Im Rahmen einer großen Kommunalreform wird der bisherige Landkreis Hattingen in den neu gebildeten Ennepe-Ruhr-Kreis eingegliedert.
1932
Die politischen Auseinandersetzungen der Weimarer Republik erreichen Hattingen. Während die Arbeiter der Henrichshütte vor allem in KPD und SPD organisiert sind, unterstützt Betriebsleiter Arnold, nominell Mitglied der DNVP, schon früh die NSDAP sowohl finanziell auch durch seinen lokalen Einfluss. 1932 erschießt ein SA-Trupp einen kommunistischen Aktivisten aus einem fahrenden Auto heraus. Zur Totenfeier kommen 10.000 Arbeiter aus Hattingen, Bochum und der weiteren Umgebung.
Am 28. März 1933 ernennt die Stadt Hattingen Adolf Hitler zum Ehrenbürger.[15] Nach der Machtübergabe beginnen die Nationalsozialisten systematisch gegen die in Hattingen starken Sozialdemokraten und Kommunisten vorzugehen. Am 2. Mai 1933 verhaftet die SA den Gewerkschaftsgeschäftsführer und löst im Rahmen der Gleichschaltung auch die freien Gewerkschaften in Hattingen auf. Am 12. September 1933 fährt der erste Gefangenentransport sechs KPD-Mitglieder in das EmslandlagerKZ Börgermoor. Zahlreiche weitere folgen, das Lager selbst wird als Lager der Moorsoldaten bekannt.[16]
ab 1939
Während der gesamten Zeit des Nationalsozialismus sind Zwangsarbeiter in Hattingen beschäftigt, hier vor allem auch wieder in der Henrichshütte, der ab Kriegsbeginn in der Rüstungsproduktion eine besondere Stellung zukommt. Ende 1944 besteht die Belegschaft der Heinrichshütte zu fast 50 % aus französischen, serbischen und sowjetischen Kriegsgefangenen, belgischen, italienischen, niederländischen und polnischen Zivilarbeitern sowie italienischen Militärinternierten.[17] Während die Westarbeiter sich weitestgehend frei in Hattingen bewegen können, sind Ostarbeiter, sowjetische Kriegsgefangene und italienische Militärgefangene in Lagern untergebracht.[18] Nach Kriegsende werden 356 Todesfälle nachgewiesen, davon 20 % aufgrund schlechter Lebensbedingungen und 31 Fälle gewaltsamen Todes.[19] Die Dunkelziffer ist unbekannt – so ordnet das Landratsamt in Schwelm am 11. April 1945 in der Aktion Richard sowohl die Vernichtung von Aktenbeständen als auch die Auflösung der in Hattingen bestehenden Lager an.[20]

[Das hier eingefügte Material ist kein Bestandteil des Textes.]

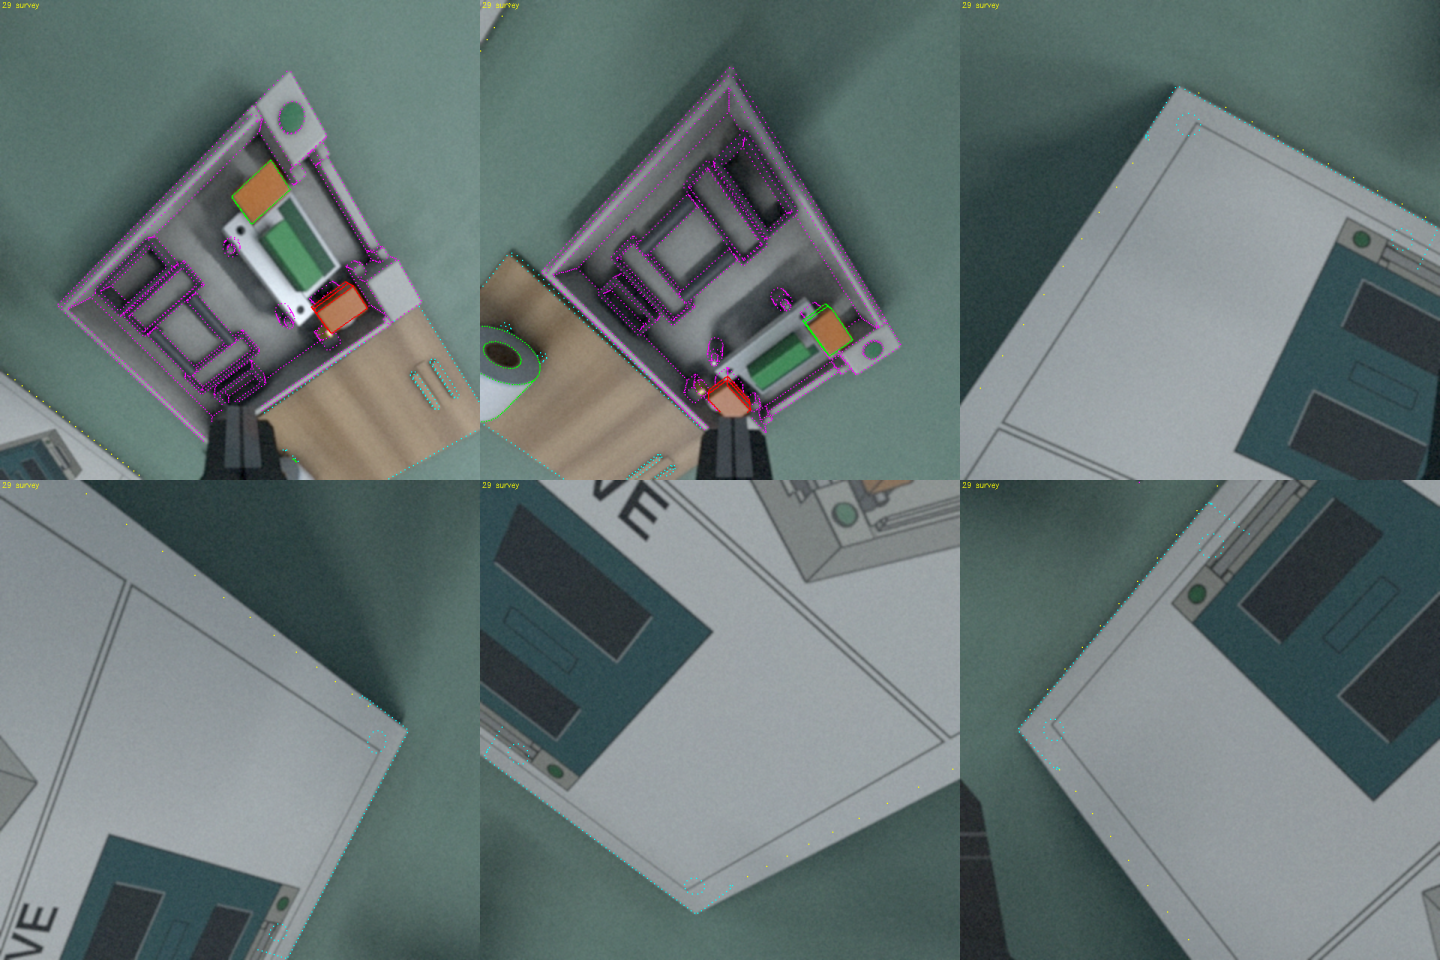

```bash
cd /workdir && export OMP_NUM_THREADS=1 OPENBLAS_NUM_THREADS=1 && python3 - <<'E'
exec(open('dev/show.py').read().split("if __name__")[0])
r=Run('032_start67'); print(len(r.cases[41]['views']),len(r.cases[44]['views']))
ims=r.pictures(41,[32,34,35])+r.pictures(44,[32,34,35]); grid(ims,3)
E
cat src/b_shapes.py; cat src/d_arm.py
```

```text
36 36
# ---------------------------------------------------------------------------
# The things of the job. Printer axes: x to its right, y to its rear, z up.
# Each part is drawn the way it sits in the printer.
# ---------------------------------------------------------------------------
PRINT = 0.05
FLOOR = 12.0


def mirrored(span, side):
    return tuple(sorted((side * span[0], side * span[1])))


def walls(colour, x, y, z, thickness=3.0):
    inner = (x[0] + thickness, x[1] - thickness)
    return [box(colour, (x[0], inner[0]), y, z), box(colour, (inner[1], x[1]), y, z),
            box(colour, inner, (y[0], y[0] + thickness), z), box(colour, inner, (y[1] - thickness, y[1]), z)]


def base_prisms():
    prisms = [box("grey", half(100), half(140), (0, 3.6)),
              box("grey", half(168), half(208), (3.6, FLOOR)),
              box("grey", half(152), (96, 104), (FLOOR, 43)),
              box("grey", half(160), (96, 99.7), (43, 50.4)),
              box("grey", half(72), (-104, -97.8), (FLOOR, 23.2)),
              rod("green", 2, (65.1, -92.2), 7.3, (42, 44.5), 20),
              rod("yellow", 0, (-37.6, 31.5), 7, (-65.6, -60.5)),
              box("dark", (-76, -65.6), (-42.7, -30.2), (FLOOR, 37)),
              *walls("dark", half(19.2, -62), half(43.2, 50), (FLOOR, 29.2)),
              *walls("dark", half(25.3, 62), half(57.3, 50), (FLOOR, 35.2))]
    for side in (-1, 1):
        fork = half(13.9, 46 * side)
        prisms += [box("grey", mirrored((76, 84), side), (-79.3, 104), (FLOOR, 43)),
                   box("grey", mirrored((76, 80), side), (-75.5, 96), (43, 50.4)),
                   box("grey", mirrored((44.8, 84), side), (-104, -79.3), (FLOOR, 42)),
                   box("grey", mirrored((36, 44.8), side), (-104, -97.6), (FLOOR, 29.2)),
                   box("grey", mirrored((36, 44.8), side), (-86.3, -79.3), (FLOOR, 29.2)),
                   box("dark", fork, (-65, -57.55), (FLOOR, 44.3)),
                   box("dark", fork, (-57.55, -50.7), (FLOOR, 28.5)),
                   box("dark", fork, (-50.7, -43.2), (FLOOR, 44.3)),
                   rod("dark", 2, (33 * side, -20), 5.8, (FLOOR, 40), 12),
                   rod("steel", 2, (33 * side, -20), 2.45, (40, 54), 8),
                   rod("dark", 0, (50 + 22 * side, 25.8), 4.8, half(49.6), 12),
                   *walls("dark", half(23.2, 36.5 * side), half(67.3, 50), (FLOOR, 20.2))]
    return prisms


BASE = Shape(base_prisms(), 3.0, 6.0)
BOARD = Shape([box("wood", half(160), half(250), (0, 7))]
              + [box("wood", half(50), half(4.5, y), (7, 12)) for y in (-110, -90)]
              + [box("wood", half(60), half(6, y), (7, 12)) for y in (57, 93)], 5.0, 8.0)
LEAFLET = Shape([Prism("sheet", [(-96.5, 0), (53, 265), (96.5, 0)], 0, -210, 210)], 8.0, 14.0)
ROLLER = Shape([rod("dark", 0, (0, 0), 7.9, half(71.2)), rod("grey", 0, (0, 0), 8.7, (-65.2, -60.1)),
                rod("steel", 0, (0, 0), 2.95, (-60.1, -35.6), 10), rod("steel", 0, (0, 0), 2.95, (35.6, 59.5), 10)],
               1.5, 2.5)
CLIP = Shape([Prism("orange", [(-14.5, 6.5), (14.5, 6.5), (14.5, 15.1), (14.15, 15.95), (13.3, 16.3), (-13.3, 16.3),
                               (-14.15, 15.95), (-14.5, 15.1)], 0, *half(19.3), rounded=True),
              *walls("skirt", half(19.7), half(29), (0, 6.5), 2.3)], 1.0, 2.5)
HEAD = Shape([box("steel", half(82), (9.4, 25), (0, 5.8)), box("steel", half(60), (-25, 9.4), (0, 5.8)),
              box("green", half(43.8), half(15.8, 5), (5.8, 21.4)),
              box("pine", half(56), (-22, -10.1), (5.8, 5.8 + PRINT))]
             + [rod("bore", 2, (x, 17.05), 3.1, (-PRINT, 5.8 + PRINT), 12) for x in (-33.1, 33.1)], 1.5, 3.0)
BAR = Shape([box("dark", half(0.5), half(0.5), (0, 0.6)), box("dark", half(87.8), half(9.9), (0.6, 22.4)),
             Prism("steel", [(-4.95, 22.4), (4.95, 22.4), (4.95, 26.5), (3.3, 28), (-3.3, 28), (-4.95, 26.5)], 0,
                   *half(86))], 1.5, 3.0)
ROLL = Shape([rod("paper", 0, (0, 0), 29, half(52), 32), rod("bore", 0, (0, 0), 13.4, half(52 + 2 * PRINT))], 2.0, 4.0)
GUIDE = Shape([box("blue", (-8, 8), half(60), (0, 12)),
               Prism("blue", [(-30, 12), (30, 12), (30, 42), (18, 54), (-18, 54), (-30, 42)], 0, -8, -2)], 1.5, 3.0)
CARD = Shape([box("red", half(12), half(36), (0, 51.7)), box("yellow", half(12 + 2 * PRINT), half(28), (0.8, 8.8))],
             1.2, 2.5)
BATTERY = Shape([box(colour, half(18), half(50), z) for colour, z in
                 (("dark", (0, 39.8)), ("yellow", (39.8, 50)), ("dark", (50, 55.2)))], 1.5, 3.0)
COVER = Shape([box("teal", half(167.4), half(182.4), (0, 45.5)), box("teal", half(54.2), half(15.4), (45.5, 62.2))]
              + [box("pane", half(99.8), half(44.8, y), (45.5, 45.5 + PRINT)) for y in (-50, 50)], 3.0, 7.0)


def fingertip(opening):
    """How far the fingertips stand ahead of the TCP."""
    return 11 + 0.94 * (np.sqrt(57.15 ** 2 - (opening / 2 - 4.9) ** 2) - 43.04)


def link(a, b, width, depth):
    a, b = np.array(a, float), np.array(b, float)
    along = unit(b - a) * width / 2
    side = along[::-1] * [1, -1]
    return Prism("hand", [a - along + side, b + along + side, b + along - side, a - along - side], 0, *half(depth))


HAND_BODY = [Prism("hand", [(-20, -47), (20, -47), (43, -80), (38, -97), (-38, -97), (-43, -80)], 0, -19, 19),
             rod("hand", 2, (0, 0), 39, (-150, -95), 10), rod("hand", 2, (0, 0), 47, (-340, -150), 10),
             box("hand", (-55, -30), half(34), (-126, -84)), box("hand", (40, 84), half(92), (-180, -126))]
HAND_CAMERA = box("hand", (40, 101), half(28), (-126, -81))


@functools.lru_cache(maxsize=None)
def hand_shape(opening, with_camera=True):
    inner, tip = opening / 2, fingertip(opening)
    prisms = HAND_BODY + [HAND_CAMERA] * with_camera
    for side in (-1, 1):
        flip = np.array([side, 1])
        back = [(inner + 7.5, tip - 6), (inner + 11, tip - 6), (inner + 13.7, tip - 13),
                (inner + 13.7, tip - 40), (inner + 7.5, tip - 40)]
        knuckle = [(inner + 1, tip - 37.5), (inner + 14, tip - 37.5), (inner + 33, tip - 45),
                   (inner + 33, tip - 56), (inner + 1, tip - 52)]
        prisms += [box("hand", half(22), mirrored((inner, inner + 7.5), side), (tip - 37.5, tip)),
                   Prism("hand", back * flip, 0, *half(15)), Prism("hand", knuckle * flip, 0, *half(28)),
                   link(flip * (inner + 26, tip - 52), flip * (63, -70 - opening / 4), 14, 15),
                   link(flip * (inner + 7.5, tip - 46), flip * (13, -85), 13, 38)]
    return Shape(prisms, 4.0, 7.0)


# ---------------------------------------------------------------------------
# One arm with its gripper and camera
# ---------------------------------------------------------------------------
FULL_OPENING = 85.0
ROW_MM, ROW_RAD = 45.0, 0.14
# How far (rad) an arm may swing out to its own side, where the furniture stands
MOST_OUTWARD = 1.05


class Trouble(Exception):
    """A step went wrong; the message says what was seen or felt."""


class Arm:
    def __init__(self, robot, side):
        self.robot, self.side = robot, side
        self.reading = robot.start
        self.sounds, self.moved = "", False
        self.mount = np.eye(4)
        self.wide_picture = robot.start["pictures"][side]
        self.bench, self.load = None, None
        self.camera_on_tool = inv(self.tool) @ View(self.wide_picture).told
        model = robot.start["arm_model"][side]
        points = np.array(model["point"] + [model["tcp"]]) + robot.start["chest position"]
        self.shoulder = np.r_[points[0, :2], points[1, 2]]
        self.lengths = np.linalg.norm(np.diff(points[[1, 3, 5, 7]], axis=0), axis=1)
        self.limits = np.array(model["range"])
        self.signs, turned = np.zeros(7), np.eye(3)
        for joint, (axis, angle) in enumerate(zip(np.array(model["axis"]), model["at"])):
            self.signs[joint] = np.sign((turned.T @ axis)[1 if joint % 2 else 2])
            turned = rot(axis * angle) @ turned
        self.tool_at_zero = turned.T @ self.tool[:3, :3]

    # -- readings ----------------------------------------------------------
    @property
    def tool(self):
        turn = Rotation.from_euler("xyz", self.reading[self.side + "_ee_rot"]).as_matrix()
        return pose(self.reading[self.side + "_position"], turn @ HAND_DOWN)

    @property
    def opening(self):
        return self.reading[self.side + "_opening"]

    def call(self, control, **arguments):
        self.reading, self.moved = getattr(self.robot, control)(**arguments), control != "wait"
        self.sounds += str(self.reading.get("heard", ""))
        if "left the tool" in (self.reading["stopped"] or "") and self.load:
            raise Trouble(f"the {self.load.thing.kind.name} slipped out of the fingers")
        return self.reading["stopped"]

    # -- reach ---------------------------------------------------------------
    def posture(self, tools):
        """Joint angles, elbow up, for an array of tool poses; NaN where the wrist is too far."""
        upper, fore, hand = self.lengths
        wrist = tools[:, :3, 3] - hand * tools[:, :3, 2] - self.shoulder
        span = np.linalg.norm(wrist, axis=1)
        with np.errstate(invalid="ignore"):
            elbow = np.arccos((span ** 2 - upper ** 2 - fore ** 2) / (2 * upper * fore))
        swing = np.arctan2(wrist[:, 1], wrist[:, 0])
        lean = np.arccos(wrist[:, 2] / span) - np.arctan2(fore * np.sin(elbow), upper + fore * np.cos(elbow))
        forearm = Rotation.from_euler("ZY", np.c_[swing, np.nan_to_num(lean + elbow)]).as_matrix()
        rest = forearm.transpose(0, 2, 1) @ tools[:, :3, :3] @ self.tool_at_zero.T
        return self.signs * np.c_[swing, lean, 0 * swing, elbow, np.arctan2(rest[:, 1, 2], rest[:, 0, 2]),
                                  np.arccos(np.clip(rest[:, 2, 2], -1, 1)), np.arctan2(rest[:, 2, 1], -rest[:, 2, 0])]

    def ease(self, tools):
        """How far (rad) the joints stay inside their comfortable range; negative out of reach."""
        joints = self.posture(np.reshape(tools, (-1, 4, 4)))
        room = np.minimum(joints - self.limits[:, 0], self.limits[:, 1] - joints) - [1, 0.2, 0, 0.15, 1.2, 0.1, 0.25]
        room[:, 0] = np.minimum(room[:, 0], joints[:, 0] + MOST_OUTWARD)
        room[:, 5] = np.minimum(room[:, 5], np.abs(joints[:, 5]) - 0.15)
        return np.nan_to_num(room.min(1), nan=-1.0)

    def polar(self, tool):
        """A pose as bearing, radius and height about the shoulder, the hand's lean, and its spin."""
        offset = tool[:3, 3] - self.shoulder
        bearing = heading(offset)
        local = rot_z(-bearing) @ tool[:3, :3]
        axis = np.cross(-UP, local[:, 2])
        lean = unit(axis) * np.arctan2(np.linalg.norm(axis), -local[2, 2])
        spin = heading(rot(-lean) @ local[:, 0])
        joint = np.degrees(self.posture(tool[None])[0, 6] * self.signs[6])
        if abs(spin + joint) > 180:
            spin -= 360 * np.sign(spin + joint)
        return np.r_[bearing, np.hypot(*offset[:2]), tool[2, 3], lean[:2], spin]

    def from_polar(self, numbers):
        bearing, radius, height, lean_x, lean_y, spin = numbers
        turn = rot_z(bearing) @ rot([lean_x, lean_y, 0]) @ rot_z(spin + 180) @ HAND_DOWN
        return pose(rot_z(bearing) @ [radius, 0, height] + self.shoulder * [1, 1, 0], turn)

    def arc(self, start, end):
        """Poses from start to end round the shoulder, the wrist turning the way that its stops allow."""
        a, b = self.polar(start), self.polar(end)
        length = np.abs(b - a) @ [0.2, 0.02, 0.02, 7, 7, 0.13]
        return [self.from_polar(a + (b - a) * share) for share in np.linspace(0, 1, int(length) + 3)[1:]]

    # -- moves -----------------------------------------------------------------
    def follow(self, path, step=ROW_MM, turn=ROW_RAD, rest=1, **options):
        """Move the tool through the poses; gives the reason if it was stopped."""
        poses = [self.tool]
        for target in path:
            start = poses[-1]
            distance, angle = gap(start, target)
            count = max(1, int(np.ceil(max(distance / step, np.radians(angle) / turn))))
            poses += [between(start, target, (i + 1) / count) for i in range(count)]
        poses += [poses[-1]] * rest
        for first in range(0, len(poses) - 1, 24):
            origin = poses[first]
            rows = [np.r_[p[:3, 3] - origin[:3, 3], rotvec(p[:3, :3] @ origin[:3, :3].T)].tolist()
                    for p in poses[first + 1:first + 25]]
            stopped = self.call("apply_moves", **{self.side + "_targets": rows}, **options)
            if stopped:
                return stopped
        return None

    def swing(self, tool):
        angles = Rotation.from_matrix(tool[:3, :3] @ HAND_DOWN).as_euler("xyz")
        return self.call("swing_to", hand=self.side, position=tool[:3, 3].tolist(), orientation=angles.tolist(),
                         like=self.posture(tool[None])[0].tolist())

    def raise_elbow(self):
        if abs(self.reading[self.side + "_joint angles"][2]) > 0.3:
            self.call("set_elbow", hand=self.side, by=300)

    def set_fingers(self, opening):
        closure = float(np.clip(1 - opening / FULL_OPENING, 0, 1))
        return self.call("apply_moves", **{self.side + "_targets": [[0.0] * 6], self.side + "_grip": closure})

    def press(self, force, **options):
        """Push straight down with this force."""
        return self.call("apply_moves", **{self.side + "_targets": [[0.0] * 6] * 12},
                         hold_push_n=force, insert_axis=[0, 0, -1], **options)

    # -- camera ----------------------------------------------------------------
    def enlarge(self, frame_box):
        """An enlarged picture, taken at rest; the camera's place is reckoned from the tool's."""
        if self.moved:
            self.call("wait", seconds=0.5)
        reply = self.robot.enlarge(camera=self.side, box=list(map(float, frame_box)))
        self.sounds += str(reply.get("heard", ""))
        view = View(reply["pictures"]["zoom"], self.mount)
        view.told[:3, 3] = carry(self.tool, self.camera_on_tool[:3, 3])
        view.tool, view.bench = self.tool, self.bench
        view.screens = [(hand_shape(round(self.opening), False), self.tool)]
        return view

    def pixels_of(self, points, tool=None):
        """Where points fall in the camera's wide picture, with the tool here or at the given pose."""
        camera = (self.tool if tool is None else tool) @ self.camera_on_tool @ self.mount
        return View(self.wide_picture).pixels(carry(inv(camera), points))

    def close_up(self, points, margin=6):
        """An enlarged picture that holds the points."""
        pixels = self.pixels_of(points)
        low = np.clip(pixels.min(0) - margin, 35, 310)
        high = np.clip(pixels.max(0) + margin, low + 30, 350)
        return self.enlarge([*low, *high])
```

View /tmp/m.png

Hattingen ist während des Zweiten Weltkrieges mehrfach von Bombenangriffen der Alliierten betroffen, hierbei stellt die Henrichshütte ein vorrangiges Angriffsziel dar, so im Mai 1940, im Mai und Juli 1943 sowie im März 1944. Bereits seit 1944 ist das Stadtbild vom Krieg geprägt. Hinweisschilder verweisen auf Saugstellen und Löschwasserteiche. Um eine Flucht der Bevölkerung aus der Stadt, z. B. bei großen Flächenbränden, zu ermöglichen, werden zentrale Sammelstellen eingerichtet, u. a. am Rathausplatz, das Gelände am Reschop, das Gelände an der Schulstraße sowie der Bruchtorplatz.[21] Am 14. März 1945 erfolgt ein schwerer Angriff sowohl auf Hattingen als auch auf die Henrichshütte unter dem Einsatz von 1200 Sprengbomben. Hierbei werden 144 Menschen getötet und die Stromversorgung vernichtet. Nur vier Tage später, am 18. März 1945, erfolgt ein erneuter Angriff mit 800 Sprengbomben, bei dem 30 Menschen sterben und die Wasserversorgung zerstört wird.[22]
ab 1941
Die ersten Hattinger Juden werden am 28. Juni 1941 in der Gewehrfabrik an der Ruhrbrücke ghettoisiert. Im April und Juli 1942 werden sie in drei Transporten größtenteils nach Zamosc und Theresienstadt deportiert und ermordet.[23]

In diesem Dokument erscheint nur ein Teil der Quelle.